3. Small, daily decisions are more important than big breakthroughs.

Instead of being paralyzed on TV, choose a journal. After work, I take a walk to process my thoughts. Pause before responding with frustration. These choices were not dramatic, but they produced steady change.

Leave my marriage was one bold decision. But the real transformation consistently reminded me to write down what I was grateful for and say no without guilt, and to honor the value of integrity and integrity. They were the moments that helped me get my life back.

4. You are not broken – you are becoming.

For a long time I thought myself being damaged and that healing meant changing to another person. But I started to see things differently. Healing is not about becoming a new person. It’s about removing things that never belonged to you in the first place: embarrassment, fear, silence, etc., and revealing who you’ve been with forever.

I noticed this while sorting old journals when I found entries from my teenage years. That’s when it hit me: she’s still there. Healing helped me reunite that part of myself rather than erase her.

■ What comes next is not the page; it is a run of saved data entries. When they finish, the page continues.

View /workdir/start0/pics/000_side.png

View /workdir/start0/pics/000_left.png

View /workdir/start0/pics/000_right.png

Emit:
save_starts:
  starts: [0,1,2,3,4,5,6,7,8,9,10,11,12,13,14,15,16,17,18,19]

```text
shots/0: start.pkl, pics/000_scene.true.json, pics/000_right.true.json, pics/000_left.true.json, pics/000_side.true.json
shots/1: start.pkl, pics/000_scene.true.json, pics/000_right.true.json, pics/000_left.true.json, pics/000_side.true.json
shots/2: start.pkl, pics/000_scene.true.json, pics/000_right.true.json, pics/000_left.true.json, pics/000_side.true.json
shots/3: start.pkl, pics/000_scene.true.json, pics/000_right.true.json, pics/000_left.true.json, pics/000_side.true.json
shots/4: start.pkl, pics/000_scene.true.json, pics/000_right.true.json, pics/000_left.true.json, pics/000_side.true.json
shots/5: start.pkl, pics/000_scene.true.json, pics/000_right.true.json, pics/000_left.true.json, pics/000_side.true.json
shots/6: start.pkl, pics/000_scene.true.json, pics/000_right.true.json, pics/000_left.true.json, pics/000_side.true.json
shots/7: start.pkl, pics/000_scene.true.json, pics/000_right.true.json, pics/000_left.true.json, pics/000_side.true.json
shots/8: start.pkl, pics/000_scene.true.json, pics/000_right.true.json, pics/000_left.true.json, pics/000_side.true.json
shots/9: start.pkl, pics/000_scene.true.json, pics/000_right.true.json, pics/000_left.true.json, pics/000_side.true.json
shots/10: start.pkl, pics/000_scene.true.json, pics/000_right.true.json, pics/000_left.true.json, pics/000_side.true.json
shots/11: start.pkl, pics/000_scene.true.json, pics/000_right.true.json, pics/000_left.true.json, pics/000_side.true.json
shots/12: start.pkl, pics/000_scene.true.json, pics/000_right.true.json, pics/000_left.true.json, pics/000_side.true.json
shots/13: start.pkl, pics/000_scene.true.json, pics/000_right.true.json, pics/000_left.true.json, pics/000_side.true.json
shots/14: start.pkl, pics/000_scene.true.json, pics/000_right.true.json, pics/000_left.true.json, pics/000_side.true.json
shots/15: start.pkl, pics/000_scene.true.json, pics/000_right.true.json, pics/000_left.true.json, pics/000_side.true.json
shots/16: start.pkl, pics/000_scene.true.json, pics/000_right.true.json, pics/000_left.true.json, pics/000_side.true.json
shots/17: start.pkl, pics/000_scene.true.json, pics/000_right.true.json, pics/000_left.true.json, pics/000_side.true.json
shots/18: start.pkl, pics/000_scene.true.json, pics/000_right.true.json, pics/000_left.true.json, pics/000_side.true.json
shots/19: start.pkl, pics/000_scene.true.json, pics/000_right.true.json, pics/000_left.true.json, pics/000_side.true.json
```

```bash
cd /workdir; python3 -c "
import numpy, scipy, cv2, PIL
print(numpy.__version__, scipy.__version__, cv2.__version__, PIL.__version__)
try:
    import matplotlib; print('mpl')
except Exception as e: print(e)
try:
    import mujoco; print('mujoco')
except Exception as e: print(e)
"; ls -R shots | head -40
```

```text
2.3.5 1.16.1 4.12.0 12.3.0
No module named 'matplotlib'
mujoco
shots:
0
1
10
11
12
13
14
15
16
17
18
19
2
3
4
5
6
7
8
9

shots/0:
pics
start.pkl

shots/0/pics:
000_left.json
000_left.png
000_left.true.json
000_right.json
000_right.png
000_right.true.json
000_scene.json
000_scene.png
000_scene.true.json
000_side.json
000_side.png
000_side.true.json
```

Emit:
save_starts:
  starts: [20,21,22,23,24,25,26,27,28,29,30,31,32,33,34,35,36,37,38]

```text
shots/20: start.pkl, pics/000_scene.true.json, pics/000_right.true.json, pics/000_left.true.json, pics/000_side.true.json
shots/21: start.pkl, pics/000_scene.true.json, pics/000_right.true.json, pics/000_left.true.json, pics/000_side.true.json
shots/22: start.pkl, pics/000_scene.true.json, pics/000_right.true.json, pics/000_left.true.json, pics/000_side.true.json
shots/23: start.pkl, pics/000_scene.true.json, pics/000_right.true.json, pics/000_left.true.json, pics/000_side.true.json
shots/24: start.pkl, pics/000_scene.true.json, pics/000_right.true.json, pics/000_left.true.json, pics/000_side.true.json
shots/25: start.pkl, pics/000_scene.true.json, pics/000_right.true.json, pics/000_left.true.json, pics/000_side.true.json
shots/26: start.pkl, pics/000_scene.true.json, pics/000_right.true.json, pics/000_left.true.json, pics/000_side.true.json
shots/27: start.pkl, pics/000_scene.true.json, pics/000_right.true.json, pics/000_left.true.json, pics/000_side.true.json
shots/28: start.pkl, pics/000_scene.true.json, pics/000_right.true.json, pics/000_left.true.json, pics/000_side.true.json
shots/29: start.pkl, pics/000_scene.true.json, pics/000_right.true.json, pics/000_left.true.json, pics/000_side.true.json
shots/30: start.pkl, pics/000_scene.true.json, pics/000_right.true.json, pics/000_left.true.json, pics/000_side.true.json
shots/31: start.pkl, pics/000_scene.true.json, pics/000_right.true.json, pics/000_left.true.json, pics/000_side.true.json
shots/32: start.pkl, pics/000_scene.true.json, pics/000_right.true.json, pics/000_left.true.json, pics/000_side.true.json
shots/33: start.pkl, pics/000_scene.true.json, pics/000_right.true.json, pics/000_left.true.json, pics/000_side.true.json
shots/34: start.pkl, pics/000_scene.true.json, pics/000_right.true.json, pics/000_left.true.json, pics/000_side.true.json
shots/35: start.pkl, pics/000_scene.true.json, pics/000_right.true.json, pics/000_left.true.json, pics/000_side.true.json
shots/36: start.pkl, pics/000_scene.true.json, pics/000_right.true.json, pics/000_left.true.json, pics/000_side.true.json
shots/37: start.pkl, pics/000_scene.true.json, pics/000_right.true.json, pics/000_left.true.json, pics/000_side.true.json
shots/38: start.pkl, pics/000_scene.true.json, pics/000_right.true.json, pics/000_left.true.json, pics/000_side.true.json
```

If you’re in that quiet place now

Maybe you’re also silent. Maybe you’re working, playing, doing everything.

Listen to this: You are not alone.

You don’t need to understand it all. You don’t need a perfect plan. You need to be willing to hear the little wise voices inside. This is what you say is not the end of your story.

Because that’s not the case.

And you have to respect that. Even if it’s just one small act. Honest conversation. One brave decision. That’s the beginning of healing. It’s not about knowing everything, it’s about choosing to move forward anyway.

I know this. Because I was there. I move with a heavy heart, experience movements, wondering if life will feel like me again.

But I chose to pause. feel. To start again. I hope you do that too.